Cisplatin is an antineoplastic agent used in the treatment of different types of malignant neoplasms [1]. Side effects such as ototoxicity, nephrotoxicity, and bone marrow toxicity are the main limitations of its clinical use [2]. Experimental studies have suggested that cisplatin results in ototoxicity, due to degeneration of stria vascularis, loss of inner and outer hair cells in the organ of Corti, including a significant decrease in spiral ganglion cells because of apoptosis [3-5]. Hearing loss due to cisplatin ototoxicity is bilateral, irreversible, and sensorineural that usually affects high frequencies and is accompanied by tinnitus [4]. Many experimental studies were performed to find the most suitable otoprotective agent. Most of these studies involved an antioxidant supplement against harmful effects of reactive oxygen species (ROS) at early stages of ototoxicity. Unfortunately, most of these agents also inhibit antitumor effects of cisplatin [5]. Thus, no clinical agent can prevent cisplatin ototoxicity at present.

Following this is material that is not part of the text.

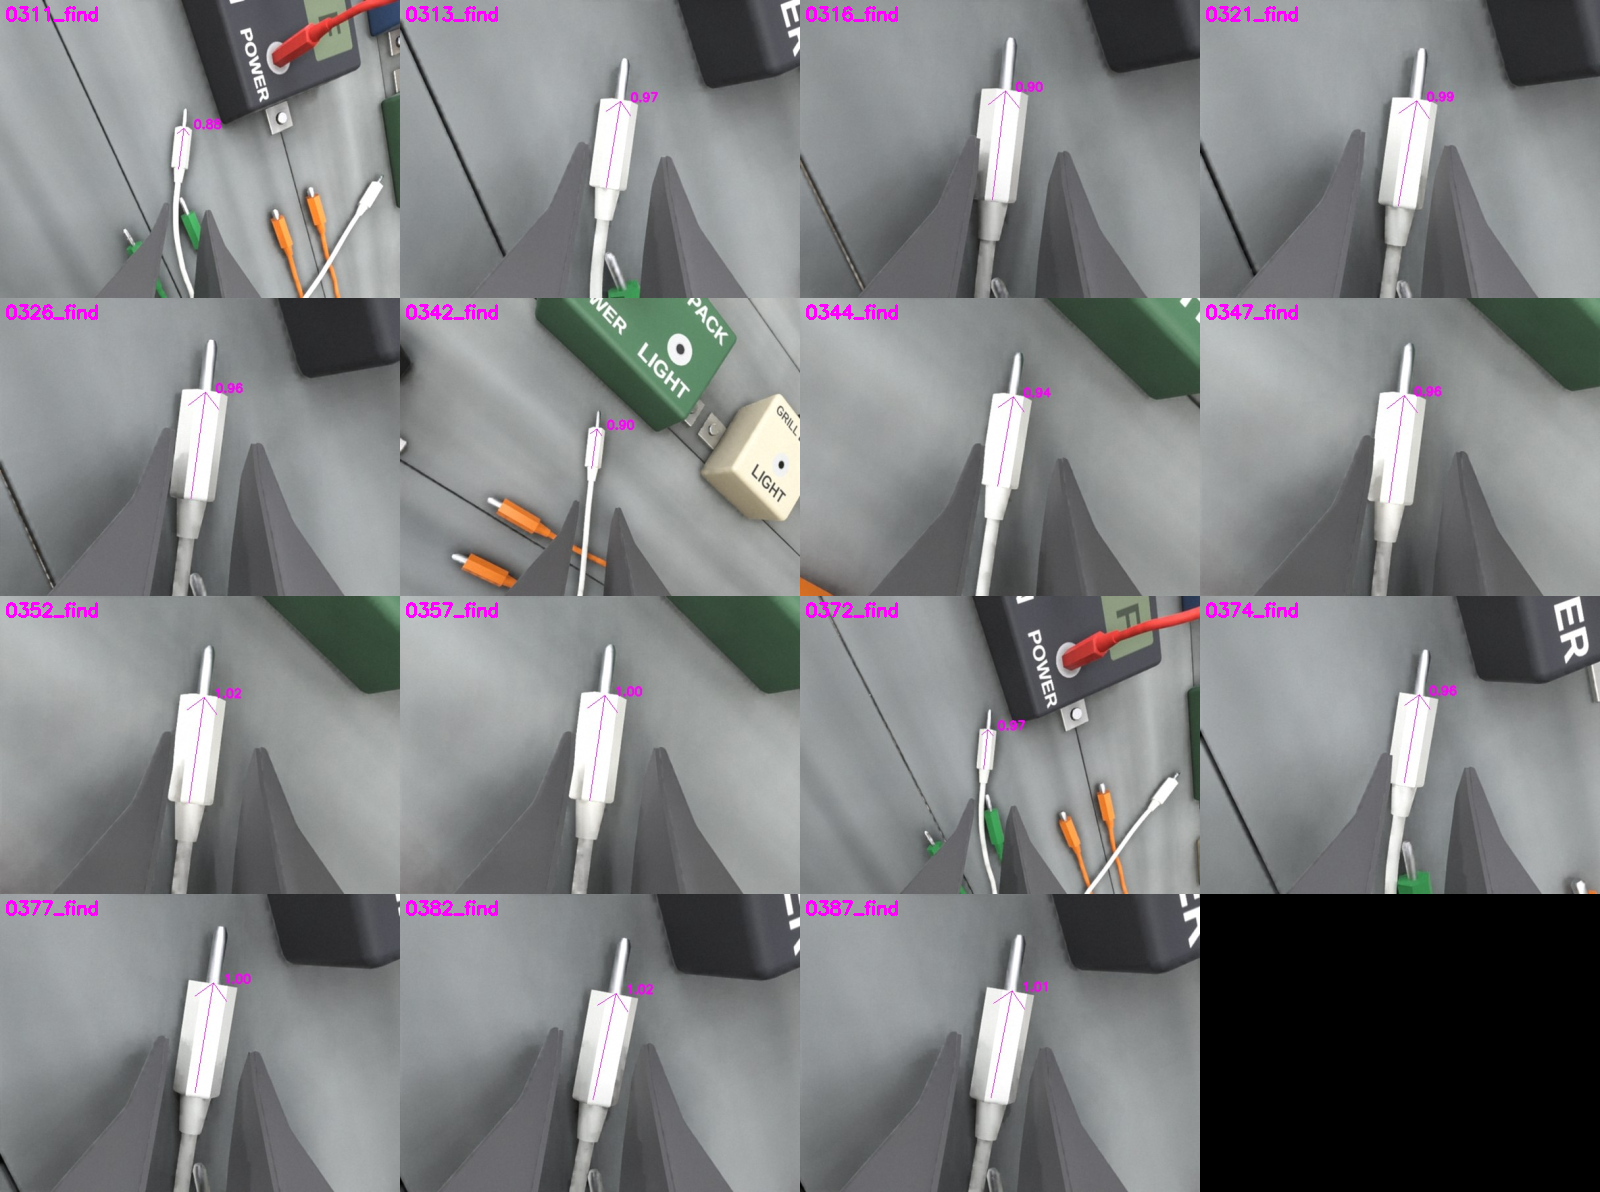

Hyperbaric oxygen (HBO) therapy is based on inhalation of 100% oxygen under pressure above 1 atm. The main effect of HBO is hyperoxygenation of tissues through plasma-dissolved oxygen. Additional antioxidant effects were observed including both decreased nitric oxide (NO) production and neutrophil adhesion that can combine with superoxide anions were also studied [6]. The present study aimed to evaluate HBO therapy as a new protective agent in cisplatin-induced ototoxicity in a rat model.
This study was approved by the Ethics Committee of Animal Experiments at Istanbul University (2014/26). All provisions of the Helsinki Final Act on experimental studies were followed.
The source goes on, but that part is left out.